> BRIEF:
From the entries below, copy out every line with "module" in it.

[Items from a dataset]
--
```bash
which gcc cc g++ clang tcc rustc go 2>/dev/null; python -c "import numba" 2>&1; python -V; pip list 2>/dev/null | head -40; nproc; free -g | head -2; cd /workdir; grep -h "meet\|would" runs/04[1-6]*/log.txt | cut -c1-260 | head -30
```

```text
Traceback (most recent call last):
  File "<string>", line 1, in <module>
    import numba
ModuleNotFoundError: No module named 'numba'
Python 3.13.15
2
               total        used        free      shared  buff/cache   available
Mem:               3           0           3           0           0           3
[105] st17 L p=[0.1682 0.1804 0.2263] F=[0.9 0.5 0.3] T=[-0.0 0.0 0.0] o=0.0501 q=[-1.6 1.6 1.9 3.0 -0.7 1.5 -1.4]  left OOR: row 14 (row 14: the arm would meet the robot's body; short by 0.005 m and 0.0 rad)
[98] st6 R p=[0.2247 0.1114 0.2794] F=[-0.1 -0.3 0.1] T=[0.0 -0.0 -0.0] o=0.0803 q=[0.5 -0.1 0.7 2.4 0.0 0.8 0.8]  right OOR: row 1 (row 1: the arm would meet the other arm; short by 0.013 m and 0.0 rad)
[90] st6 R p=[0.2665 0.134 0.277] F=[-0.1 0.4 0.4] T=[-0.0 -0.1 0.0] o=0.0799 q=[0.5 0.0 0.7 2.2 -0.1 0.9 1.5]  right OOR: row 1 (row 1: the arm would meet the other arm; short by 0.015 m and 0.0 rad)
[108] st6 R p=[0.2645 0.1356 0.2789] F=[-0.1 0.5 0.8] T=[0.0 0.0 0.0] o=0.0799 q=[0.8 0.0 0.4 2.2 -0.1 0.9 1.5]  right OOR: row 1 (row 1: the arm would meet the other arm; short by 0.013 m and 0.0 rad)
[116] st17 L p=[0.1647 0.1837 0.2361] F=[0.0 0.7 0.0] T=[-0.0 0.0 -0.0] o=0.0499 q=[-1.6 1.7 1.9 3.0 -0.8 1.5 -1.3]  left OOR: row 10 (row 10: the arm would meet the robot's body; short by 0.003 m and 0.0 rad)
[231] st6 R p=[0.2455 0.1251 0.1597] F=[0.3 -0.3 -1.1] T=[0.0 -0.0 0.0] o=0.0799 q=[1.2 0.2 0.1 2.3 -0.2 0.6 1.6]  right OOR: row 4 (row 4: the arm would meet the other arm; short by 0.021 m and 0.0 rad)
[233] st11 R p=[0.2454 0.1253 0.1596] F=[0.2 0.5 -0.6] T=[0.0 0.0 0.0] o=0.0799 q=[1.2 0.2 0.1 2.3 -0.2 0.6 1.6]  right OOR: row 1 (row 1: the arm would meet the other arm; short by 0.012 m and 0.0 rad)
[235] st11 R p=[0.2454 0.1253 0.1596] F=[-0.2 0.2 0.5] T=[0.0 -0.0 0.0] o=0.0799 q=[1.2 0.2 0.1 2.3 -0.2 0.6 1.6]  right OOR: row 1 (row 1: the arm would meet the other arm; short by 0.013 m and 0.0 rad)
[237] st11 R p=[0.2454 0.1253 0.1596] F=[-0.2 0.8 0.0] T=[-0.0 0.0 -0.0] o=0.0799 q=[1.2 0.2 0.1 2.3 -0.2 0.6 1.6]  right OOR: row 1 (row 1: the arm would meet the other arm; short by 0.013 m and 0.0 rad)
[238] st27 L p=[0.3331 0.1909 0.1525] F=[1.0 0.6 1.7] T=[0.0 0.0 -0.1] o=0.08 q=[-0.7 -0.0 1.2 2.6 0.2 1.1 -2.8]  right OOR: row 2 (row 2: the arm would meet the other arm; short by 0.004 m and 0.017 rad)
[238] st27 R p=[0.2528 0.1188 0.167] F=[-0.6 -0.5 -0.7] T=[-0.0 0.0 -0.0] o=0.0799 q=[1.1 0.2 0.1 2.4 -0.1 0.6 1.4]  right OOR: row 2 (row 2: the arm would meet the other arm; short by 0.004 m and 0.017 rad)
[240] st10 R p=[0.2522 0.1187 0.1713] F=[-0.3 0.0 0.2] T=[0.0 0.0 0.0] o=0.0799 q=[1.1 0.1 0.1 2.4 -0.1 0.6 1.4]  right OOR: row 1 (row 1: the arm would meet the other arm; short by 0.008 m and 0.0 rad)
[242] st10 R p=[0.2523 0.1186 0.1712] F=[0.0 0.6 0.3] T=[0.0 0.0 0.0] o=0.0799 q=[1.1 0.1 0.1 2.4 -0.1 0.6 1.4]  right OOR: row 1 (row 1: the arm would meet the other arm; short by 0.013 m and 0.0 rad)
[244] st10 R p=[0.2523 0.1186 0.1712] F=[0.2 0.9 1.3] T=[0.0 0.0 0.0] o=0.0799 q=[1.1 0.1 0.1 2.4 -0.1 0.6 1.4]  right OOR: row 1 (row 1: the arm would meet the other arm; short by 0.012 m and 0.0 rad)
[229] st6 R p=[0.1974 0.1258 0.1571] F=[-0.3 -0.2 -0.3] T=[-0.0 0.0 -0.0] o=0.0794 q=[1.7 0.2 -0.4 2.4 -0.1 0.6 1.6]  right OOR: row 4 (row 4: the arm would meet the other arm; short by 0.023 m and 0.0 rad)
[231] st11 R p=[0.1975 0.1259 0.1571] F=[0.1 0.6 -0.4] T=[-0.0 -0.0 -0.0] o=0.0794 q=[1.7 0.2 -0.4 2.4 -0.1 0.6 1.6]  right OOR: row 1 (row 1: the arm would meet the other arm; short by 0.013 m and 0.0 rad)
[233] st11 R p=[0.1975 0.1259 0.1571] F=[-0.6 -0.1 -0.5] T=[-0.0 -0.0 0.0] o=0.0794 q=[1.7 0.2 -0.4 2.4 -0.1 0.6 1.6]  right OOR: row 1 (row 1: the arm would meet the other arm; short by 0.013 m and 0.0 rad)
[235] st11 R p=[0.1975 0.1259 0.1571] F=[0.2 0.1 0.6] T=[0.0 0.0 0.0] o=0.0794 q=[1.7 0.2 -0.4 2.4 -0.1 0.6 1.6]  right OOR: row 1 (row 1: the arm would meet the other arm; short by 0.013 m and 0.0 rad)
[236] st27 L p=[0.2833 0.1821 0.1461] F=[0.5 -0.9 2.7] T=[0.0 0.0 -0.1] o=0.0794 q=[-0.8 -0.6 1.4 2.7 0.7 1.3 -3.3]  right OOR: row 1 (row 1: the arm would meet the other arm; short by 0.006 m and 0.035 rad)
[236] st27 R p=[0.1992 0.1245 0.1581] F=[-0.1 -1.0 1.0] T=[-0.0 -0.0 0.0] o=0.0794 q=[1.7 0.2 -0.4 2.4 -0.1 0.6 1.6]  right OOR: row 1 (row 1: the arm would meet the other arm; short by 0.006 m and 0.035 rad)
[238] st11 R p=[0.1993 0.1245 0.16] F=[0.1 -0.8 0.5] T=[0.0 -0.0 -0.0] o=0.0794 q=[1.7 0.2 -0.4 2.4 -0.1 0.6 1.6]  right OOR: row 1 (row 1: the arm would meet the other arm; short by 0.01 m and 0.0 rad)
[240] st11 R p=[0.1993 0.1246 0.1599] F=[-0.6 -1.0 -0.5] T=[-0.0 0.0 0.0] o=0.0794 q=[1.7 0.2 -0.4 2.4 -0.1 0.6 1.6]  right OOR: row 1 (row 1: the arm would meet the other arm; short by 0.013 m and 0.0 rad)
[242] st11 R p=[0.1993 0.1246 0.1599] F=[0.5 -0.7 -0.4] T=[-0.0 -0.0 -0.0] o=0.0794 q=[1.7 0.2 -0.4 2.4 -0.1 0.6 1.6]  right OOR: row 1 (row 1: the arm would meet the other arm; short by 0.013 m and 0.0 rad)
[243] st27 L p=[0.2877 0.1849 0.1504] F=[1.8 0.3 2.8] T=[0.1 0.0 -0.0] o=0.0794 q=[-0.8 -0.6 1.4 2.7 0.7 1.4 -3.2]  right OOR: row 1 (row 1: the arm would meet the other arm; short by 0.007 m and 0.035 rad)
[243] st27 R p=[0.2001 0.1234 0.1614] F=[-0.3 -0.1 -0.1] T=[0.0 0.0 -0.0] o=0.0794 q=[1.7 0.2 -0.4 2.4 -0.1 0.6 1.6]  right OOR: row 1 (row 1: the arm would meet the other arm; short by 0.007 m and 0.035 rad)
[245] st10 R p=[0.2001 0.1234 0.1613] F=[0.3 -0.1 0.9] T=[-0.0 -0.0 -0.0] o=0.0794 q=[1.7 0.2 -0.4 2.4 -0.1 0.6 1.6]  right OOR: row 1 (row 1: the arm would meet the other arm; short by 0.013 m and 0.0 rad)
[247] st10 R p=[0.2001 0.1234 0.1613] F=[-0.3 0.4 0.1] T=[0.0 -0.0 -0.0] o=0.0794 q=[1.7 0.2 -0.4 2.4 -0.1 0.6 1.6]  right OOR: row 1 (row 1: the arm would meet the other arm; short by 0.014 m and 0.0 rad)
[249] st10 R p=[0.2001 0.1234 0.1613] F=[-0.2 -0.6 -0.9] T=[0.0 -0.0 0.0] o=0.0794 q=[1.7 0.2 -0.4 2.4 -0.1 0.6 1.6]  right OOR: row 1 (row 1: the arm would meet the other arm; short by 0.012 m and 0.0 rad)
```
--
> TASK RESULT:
  File "<string>", line 1, in <module>
ModuleNotFoundError: No module named 'numba'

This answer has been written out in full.